I recognized that what people most liked about my tour was that I was able to offer them an historical context  which helped them to understand  why and how their city developed the way it did. I could sense their excitement and their eagerness to share their growing understanding of their city’s history. By pointing out the  connection between specific places and specific events, by pointing out, for example,  a parking lot in downtown Buffalo where there was once a thriving public market; or a tavern in the First Ward where the great Fenian Raid was launched, I was able to directly connect the Buffalonians of today with the people, the places and the events of the past. In the process, they, like me, were becoming more attached to the city that we all called home. They too, I sensed, were beginning to feel that they too could “fix this place.”

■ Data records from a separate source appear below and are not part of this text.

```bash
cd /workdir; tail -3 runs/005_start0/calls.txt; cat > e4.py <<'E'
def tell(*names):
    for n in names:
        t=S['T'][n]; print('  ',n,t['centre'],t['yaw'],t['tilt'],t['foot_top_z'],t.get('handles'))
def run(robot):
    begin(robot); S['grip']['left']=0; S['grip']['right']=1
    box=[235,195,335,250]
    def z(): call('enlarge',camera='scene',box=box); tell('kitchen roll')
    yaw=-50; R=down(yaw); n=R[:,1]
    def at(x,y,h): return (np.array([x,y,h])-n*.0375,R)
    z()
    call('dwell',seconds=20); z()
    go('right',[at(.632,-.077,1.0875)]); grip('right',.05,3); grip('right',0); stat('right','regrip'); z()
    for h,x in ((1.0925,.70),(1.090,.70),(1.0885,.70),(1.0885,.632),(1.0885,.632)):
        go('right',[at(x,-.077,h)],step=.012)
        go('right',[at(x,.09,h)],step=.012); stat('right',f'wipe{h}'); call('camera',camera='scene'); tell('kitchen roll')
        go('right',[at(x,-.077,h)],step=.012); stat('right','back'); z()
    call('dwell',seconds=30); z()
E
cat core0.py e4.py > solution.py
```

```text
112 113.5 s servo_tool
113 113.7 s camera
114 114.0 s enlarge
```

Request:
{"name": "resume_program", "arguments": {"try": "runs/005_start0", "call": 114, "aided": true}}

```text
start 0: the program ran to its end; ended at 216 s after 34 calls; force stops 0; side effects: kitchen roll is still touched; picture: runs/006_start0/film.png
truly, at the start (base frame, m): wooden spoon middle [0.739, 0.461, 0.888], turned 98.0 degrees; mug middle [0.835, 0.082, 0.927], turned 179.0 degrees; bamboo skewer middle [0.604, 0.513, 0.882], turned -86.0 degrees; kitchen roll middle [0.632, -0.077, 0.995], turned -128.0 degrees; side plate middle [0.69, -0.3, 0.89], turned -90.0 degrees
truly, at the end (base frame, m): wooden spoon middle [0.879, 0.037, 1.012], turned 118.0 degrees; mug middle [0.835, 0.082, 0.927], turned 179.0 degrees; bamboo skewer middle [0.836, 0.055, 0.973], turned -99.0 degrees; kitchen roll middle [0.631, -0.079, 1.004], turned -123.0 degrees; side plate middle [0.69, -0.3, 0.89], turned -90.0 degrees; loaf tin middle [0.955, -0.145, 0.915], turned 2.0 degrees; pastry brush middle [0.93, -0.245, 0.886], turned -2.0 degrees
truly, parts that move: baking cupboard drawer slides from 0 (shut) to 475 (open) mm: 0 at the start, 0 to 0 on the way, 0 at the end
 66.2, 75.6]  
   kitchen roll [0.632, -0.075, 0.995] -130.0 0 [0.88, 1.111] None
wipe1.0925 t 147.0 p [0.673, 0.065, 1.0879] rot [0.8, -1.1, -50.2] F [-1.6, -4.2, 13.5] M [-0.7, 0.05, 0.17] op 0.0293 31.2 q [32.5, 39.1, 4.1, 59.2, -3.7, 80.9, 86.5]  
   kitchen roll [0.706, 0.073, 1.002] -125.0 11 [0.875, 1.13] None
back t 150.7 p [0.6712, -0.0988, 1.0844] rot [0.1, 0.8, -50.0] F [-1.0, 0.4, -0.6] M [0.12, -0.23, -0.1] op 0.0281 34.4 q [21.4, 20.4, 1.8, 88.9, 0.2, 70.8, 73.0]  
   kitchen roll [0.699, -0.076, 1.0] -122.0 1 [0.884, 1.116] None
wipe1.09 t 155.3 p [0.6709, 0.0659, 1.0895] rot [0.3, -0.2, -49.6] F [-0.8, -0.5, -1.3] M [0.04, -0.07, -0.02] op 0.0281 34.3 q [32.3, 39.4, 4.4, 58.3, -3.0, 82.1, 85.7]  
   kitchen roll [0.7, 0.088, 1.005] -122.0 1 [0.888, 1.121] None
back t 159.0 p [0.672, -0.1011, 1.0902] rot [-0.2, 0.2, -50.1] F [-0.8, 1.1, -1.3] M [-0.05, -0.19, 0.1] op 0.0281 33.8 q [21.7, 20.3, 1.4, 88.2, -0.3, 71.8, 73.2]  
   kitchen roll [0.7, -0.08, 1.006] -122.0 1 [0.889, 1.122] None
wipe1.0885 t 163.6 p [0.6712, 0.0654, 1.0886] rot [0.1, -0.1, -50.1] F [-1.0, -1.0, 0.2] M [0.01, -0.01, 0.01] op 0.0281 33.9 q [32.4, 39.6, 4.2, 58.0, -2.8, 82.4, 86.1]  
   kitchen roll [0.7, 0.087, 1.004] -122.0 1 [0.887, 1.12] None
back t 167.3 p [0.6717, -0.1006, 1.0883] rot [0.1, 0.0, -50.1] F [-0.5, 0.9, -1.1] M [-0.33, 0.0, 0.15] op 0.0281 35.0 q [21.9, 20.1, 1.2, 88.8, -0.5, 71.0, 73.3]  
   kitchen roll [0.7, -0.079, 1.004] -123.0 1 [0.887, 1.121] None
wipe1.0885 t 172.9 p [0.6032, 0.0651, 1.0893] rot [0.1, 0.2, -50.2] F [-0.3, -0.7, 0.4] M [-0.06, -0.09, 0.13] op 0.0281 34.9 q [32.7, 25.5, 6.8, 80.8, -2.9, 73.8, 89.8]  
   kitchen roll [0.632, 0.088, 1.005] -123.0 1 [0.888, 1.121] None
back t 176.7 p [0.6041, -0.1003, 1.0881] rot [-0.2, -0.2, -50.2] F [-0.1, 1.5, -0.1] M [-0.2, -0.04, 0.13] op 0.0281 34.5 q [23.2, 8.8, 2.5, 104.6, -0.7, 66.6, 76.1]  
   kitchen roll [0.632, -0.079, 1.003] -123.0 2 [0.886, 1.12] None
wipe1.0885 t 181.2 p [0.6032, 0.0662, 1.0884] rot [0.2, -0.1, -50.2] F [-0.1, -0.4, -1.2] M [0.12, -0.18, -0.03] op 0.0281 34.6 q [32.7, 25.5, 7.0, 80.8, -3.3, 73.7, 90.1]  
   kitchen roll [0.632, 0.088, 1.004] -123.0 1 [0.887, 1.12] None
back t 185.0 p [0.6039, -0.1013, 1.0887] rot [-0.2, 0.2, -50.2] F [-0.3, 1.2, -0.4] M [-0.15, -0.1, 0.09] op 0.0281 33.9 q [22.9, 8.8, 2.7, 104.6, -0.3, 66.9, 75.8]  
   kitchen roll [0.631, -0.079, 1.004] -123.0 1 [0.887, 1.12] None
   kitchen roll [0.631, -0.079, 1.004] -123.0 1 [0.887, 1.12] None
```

Over the protests of many, in the spring of 1975,  I  had indeed “retired” and began to focus instead on other activities, some academic, some entrepreneurial, that would continue to keep me intensely and excitedly engaged in the work of learning about Buffalo. I am immensely proud of this short but most interesting chapter of  my life’s work. Mr. Montana was right. There was a future in Buffalo tours. But my tours of Buffalo—“Mark Goldman’s Rubberneck Bus Tours of Buffalo”—were there first, long before those who followed in my wake and have, as a result,  made bus tours of Buffalo the popular attraction that they are today. Tim Tielman, who has been leading tours on an ingeniously designed open bus, reports that over 3,000 people, rode with him in 2020. And  Chuck LaChiusa who founded “Explore Buffalo” in 2006 reports that he, and a full staff of volunteer guides, are now operating over 80 tours, some on foot, some on boats and some in kayaks. In 2018 alone, over 20,000 went on his tours.  But I was there first! The seed that I planted in the early 1970s may have been small but it certainly was fertile.

Long after I “retired”, people remembered my tours and every once in a while I’d get a call and a request. “My daughter’s getting married,” one man said. “Dozens of people are coming from out of town to the wedding. Would you take them on one of your tours?” Once, one of my favorite Buffalonians, Dr. Lydia Wright, one of the city’s  all-time great leaders, called. Her family was having a reunion, she said, coming in from all parts of the county. Would I, she wondered, take twenty of them on a tour?